The only exception I can think of to touch the raw data is if for some reason, some of the raw data needs to be deleted. For example, if a participant from a study decides to withdraw, they are entitled to have their raw data deleted.

Think of the following pipeline:

  1. Raw data. Contains identifiable information. Should be kept under the strictest data protection (e.g., password protection, access control only to limited people).
  2. Deidentified data. This is raw data with any identifiers stripped. Deidentified data can then be safely analysed by more people, like research assistants.
    • Usually we replace the identifiers with a “random key”, and then we have some file that allows us to match the original identifiers with the random key.
    • For example, we might decide to replace “John Smith” with “ID001”. In that case we have to create a new file that contains this information “John Smith = ID001”, and we will store this file with the raw data under the same strict restrictions.
    • Nowadays I am of the opinion that we could use a one-way function (like a cryptographic hash function) to solve this issue. This allows us to maintain the security of the deidentified data, while minimizing the risk of the leak of the file that contains the identifiers.
  3. Processed data. This is deidentified data that has been processed. There are different types of processing that one can do:
    • Survey items have been scored. This usually means calculating scores for the subscales, taking into account any reverse-coded items.
    • Additional measures have been calculated.
    • Any attention check measures, CAPTCHA, or other inclusion and exclusion criteria.

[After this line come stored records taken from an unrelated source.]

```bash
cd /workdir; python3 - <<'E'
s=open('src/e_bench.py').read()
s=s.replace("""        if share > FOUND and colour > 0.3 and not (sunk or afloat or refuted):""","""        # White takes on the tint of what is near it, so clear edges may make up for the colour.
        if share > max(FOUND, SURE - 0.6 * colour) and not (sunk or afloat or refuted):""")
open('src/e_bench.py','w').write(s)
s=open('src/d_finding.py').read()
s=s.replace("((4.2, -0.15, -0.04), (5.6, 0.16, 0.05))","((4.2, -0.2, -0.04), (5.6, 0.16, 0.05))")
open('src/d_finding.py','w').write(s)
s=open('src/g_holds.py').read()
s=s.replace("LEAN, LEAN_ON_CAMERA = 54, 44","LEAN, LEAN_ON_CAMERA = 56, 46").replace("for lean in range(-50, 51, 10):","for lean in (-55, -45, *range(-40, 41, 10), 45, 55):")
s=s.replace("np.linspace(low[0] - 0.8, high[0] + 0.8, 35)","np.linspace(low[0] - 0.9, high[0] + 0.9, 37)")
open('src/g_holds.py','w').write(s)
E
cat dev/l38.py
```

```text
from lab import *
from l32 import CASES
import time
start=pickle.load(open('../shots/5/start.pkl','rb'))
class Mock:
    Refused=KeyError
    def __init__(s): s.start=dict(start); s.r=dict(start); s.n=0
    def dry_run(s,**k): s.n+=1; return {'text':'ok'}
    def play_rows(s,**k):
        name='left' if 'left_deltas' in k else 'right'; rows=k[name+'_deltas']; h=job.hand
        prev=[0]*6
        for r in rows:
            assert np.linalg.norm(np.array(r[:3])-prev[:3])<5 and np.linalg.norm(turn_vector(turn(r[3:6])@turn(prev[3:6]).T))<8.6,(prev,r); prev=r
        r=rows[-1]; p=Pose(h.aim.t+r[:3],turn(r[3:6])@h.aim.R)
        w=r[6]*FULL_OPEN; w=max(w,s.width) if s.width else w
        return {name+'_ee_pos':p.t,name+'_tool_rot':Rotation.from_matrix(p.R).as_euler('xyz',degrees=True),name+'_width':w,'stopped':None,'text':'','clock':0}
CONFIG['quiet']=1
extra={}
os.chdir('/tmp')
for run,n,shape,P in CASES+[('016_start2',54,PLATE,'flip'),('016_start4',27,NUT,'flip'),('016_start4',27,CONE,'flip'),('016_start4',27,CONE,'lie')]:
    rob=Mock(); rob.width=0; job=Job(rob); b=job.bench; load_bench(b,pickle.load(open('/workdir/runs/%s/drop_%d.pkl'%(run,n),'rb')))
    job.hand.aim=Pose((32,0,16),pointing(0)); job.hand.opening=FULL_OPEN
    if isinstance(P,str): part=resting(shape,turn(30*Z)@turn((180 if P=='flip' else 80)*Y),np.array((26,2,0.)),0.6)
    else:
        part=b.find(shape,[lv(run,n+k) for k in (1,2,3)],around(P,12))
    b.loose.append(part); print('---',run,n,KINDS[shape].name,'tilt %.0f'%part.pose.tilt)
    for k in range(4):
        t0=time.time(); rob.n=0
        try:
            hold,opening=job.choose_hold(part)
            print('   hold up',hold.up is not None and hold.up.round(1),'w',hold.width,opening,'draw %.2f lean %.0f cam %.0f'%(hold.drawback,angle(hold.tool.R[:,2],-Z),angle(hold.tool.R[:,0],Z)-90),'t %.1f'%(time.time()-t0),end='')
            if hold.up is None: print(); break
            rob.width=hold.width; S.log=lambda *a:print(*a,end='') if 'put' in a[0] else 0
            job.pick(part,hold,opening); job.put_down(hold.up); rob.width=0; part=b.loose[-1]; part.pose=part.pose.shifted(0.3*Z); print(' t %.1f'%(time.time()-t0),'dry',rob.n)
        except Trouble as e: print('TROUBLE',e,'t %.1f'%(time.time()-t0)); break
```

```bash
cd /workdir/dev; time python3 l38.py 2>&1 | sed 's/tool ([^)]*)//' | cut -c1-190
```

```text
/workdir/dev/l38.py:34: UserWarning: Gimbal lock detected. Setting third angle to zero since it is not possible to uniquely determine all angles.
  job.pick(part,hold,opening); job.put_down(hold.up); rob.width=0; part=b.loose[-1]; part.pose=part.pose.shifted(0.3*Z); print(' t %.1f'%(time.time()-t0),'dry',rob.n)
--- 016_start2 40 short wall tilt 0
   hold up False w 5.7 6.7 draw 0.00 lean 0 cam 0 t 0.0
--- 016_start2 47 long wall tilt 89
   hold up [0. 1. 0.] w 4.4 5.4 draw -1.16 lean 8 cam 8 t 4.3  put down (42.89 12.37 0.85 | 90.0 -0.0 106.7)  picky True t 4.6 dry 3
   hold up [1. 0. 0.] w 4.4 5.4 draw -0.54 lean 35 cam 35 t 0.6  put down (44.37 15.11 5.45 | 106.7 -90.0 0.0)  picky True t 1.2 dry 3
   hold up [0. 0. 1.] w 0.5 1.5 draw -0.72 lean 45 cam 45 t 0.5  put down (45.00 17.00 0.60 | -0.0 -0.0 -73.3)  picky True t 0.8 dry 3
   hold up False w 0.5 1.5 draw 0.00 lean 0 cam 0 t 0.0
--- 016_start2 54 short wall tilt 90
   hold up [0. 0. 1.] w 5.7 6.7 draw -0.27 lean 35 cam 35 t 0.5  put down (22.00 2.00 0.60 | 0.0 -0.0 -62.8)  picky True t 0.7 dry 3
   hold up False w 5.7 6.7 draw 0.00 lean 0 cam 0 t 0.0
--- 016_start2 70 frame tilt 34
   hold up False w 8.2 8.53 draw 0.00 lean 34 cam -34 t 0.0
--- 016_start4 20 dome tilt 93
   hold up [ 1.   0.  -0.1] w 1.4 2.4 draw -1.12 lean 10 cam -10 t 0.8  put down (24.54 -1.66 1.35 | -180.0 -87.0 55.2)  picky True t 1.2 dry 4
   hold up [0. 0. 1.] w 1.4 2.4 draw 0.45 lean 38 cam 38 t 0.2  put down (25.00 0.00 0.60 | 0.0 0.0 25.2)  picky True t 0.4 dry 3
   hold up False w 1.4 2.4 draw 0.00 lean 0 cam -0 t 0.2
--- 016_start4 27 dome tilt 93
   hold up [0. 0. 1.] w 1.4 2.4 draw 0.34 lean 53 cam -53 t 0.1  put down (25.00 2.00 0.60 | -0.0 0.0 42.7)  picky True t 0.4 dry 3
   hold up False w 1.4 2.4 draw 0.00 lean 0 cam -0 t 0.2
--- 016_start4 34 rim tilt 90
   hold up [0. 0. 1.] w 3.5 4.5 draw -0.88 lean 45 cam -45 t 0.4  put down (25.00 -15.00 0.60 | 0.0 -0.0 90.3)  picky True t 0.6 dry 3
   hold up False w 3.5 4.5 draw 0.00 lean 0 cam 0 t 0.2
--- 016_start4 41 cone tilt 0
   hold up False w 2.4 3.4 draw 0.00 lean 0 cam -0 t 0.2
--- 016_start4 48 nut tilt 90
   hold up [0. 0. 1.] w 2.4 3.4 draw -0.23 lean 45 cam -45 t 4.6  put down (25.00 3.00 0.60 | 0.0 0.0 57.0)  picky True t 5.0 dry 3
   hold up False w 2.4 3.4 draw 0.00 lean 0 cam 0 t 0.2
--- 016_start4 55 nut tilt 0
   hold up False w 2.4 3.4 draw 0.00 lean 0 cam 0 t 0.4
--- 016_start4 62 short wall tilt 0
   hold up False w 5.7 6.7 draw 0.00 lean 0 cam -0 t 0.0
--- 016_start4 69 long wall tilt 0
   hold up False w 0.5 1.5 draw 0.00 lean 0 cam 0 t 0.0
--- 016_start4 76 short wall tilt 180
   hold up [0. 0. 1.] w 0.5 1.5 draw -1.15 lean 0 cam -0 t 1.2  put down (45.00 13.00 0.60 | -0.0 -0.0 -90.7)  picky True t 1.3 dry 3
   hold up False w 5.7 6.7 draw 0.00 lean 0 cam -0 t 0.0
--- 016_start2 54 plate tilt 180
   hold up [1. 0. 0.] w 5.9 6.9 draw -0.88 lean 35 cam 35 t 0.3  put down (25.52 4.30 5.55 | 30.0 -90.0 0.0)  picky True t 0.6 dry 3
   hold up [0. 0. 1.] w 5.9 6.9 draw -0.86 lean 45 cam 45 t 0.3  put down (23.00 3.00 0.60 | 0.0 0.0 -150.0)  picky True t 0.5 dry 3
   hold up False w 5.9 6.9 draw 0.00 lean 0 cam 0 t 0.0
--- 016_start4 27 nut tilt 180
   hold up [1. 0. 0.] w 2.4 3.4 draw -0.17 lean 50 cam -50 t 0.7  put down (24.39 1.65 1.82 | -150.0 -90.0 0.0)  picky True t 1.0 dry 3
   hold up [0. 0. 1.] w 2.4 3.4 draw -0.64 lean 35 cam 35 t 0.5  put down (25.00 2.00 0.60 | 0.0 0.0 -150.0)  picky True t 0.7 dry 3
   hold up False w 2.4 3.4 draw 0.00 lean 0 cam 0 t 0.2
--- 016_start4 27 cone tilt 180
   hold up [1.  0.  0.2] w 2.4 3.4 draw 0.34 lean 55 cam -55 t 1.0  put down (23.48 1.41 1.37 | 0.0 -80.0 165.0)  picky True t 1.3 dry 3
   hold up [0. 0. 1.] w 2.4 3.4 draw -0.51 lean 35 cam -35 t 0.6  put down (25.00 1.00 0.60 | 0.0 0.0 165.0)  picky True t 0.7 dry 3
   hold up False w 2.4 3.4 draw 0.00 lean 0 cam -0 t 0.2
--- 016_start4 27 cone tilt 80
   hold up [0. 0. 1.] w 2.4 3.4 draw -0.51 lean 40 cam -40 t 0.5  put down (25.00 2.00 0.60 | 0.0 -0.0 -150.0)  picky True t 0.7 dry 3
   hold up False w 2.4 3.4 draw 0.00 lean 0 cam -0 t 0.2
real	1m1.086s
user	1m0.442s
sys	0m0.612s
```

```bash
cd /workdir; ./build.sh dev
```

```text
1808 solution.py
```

Going from Raw data to Deidentified data: This should be done via a simple script, and should only have to be done once, immediately after data collection. After this is done, the raw data (and any identifier keys) should be safely stored, not to be accessed unless necessary.

Going from Deidentified data to Processed data: This file can be iterated on over the course of analyses. For example, we may first be interested in some data, and start processing and analyzing those first, subsequently we may want to process more variables. Again, this should be done programatically (via an R / RMD script) so that every step can be stored, in case one needs to backtrack.

Neither of the above steps should be done manually. For example, opening up the raw data file in Excel, deleting the “Name” column, and saving it as another file, is not a reproducible pipeline.

Finally, you can start analyzing the processed data.